Dalam pemilihan umum pertama yang diikuti oleh partai tersebut pada tahun 1999, partai tersebut memenangkan lima kursi di Dewan Rakyat. Kebangkitan koalisi Barisan Nasional yang berkuasa pada pemilihan umum tahun 2004 mengurangi partai tersebut menjadi hanya satu kursi. Namun, gelombang pemilu pada pemilu 2008 yang memihak oposisi meningkatkan keterwakilan partai di parlemen menjadi 31 kursi, serta memungkinkan mereka membentuk pemerintahan di 5 negara bagian. Hal ini memicu pengunduran diri Perdana Menteri Abdullah Ahmad Badawi dan pencabutan larangan berpolitik selama lima tahun yang dikenakan pada Anwar Ibrahim pada 14 April 2008.
Koalisi Pakatan Harapan mengalahkan Barisan Nasional, yang telah memerintah negara itu selama 60 tahun sejak kemerdekaan, pada pemilihan umum tahun 2018, sehingga memungkinkan koalisi tersebut untuk membentuk pemerintahan. Namun, pembelotan dari dalam PKR serta keluarnya Partai Pribumi Bersatu Malaysia (BERSATU) dari koalisi menyebabkan runtuhnya pemerintahan PH setelah hanya 22 bulan berkuasa, yang berpuncak pada krisis politik Malaysia tahun 2020 yang mengakibatkan bangkitnya kekuasaan. pemerintahan Perikatan Nasional dengan sekutu yang berubah menjadi musuh, Muhyiddin Yassin sebagai pemimpinnya. Koalisi PH kembali berkuasa setelah pemilu 2022. Pemilu tersebut menghasilkan parlemen yang digantung untuk pertama kalinya dalam sejarah negara tersebut, namun persekutuan dengan koalisi lain memungkinkan Anwar Ibrahim menjadi Perdana Menteri Malaysia ke-10 melalui pemerintahan persatuan dengan saingan politiknya di Barisan Nasional serta koalisi politik lainnya seperti Gabungan Partai Sarawak dan partai-partai pendukung lainnya untuk mencapai dua pertiga mayoritas di Dewan Rakyat.

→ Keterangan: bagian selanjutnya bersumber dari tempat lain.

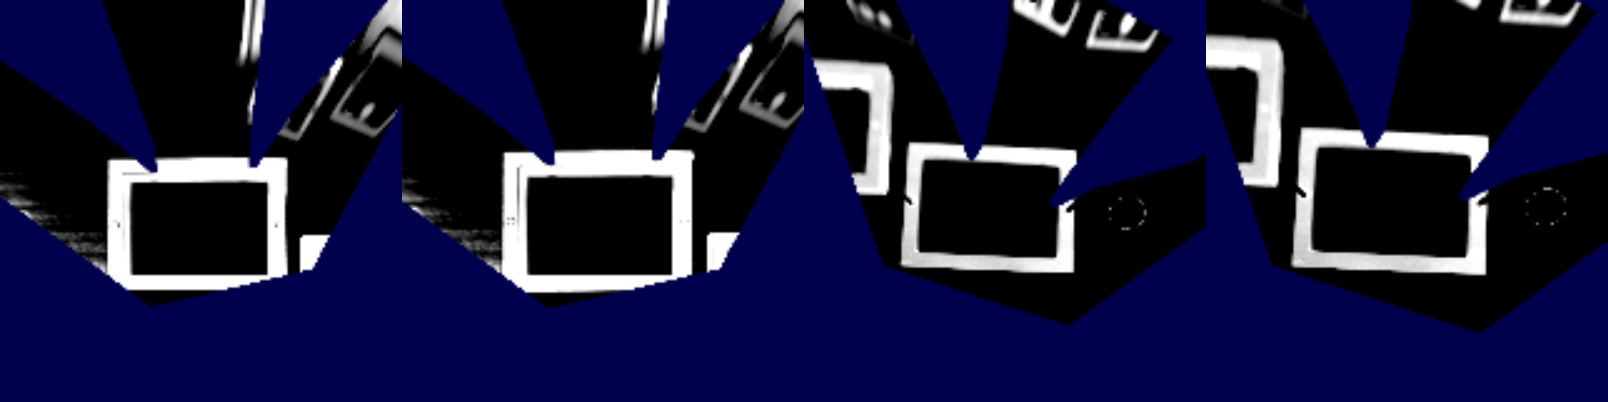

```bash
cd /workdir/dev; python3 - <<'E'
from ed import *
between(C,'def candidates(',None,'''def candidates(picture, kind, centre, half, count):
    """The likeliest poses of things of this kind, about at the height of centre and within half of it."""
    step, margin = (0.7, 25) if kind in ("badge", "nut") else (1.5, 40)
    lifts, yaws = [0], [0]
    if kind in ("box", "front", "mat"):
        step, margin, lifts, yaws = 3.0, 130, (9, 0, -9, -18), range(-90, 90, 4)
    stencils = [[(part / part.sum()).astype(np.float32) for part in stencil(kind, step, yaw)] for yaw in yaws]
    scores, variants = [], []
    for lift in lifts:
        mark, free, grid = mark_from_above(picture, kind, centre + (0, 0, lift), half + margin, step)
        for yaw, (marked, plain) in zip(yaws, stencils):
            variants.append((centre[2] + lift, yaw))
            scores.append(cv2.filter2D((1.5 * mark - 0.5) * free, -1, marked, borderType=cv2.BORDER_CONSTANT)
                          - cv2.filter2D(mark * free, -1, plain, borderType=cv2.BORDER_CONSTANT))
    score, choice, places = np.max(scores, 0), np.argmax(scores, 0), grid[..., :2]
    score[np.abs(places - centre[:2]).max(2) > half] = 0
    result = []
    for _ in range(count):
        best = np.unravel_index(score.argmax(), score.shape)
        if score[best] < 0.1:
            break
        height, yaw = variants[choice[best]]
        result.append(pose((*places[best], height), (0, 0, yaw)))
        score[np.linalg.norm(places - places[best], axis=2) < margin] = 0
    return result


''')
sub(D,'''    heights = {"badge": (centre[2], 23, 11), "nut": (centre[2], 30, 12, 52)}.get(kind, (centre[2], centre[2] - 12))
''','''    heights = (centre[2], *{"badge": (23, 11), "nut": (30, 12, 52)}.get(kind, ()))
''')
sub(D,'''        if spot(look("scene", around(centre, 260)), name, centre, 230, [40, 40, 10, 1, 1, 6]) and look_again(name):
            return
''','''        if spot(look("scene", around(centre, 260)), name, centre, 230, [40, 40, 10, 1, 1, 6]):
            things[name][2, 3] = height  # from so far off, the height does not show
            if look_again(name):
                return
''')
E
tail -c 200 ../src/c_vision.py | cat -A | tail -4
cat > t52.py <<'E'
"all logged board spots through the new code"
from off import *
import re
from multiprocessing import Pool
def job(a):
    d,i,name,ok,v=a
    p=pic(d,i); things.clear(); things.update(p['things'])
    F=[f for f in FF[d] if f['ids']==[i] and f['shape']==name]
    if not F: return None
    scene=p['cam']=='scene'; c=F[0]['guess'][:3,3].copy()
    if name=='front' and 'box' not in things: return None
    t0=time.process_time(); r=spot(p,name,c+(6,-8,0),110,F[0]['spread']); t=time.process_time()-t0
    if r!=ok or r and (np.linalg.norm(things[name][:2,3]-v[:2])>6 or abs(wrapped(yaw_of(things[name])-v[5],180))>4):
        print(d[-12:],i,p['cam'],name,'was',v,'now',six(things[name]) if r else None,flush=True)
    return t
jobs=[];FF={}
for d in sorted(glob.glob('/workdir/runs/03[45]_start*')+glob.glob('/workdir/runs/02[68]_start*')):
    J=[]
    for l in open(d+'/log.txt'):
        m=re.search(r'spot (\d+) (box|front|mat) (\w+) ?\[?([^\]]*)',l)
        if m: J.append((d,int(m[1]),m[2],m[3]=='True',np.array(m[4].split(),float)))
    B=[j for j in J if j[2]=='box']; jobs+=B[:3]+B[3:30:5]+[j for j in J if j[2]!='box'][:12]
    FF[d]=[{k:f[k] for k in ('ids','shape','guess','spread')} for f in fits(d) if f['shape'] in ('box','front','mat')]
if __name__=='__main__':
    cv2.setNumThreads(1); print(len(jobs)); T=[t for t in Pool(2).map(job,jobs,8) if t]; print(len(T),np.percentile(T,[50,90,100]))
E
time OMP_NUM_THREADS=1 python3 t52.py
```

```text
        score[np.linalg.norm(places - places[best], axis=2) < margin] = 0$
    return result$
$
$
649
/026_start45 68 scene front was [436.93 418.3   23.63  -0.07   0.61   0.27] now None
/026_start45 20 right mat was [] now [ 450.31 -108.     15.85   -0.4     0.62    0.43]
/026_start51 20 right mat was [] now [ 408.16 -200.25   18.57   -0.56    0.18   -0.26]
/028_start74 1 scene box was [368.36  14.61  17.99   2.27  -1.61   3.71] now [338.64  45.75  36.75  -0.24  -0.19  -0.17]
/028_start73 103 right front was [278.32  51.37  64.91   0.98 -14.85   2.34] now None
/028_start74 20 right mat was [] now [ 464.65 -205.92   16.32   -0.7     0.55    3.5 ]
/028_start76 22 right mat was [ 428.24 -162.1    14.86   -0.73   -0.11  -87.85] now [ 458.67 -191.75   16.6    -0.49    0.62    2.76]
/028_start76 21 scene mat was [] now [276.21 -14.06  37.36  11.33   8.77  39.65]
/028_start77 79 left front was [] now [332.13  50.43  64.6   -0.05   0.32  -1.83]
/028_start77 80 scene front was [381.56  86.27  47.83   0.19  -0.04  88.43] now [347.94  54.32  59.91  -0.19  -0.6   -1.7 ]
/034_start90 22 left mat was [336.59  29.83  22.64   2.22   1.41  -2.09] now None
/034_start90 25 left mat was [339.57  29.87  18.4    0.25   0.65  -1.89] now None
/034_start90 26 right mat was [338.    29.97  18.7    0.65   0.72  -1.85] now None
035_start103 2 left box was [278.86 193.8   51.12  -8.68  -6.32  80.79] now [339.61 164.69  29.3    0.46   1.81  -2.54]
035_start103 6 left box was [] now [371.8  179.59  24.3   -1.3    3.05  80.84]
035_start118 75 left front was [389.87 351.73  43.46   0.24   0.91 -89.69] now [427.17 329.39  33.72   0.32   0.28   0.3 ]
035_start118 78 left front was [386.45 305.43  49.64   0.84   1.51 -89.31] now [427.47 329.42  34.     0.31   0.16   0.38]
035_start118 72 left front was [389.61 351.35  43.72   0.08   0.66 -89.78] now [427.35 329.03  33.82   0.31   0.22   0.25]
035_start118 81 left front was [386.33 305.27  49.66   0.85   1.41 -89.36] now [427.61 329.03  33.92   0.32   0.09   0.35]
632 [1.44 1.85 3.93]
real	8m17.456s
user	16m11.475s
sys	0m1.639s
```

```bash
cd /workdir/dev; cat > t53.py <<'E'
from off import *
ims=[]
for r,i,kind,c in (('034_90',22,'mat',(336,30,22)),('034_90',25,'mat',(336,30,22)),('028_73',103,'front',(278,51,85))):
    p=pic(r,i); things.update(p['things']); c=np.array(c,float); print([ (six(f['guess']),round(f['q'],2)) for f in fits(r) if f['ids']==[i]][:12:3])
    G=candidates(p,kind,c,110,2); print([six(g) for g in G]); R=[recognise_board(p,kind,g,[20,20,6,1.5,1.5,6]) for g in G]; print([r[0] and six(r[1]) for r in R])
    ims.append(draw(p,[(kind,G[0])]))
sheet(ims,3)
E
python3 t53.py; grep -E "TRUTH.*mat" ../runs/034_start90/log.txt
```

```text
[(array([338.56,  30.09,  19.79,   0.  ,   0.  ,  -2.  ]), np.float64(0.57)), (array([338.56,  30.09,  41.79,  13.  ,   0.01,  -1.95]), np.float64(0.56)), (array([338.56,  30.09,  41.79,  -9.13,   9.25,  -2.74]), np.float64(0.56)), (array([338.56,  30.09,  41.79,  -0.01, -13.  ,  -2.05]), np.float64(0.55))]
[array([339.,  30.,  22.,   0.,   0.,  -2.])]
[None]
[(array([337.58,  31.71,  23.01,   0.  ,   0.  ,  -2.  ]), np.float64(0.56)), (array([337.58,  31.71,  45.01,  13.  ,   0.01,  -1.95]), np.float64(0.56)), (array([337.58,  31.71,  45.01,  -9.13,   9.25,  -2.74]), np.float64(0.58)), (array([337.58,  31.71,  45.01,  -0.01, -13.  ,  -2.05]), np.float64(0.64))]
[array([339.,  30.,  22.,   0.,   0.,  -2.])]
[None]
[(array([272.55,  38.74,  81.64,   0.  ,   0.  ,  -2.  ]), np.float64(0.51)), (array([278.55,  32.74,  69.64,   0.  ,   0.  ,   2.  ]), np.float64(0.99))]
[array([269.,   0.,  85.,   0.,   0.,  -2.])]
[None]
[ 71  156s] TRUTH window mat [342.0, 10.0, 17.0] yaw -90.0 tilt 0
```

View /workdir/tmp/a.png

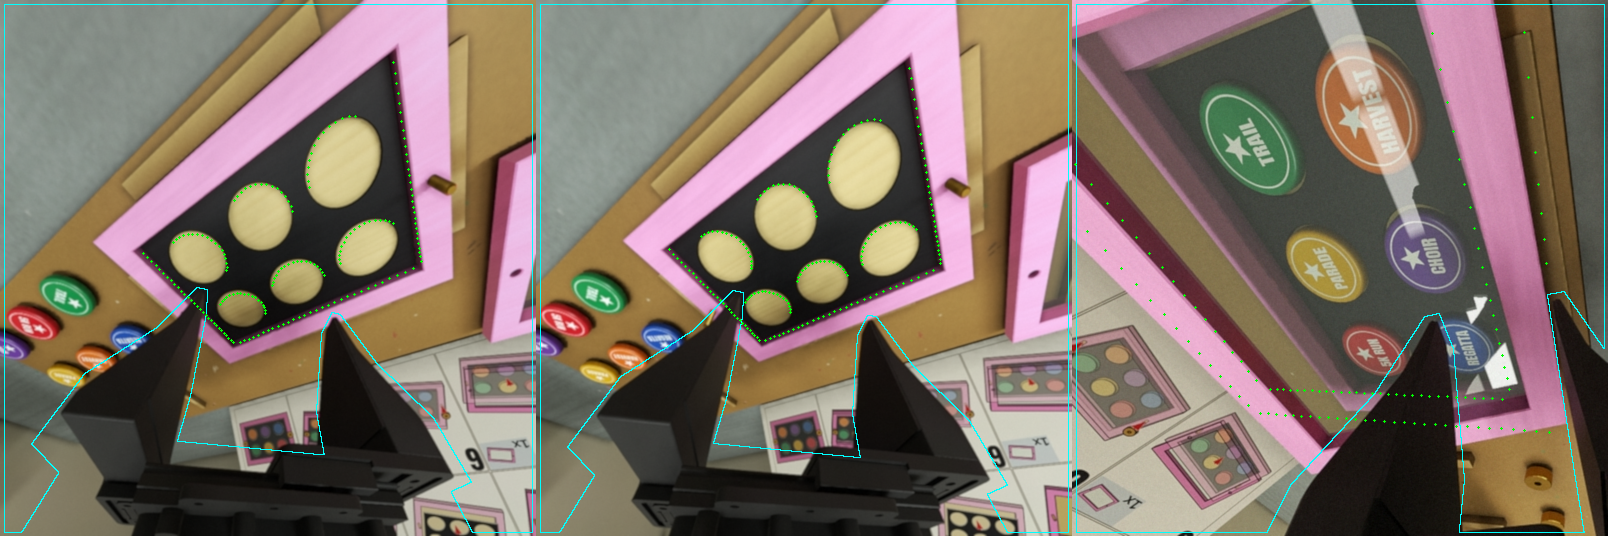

Partai ini mendapat dukungan kuat dari negara-negara perkotaan seperti Selangor, Penang, Perak, Negeri Sembilan dan Johor, serta ibu kota Kuala Lumpur. Hal ini mempromosikan agenda dengan penekanan kuat pada keadilan sosial dan antikorupsi, serta mengadopsi platform yang berupaya menghapuskan Kebijakan Ekonomi Baru untuk menggantikannya dengan kebijakan ekonomi yang mengambil pendekatan non-etnis dalam pemberantasan kemiskinan dan memperbaiki perekonomian. ketidakseimbangan.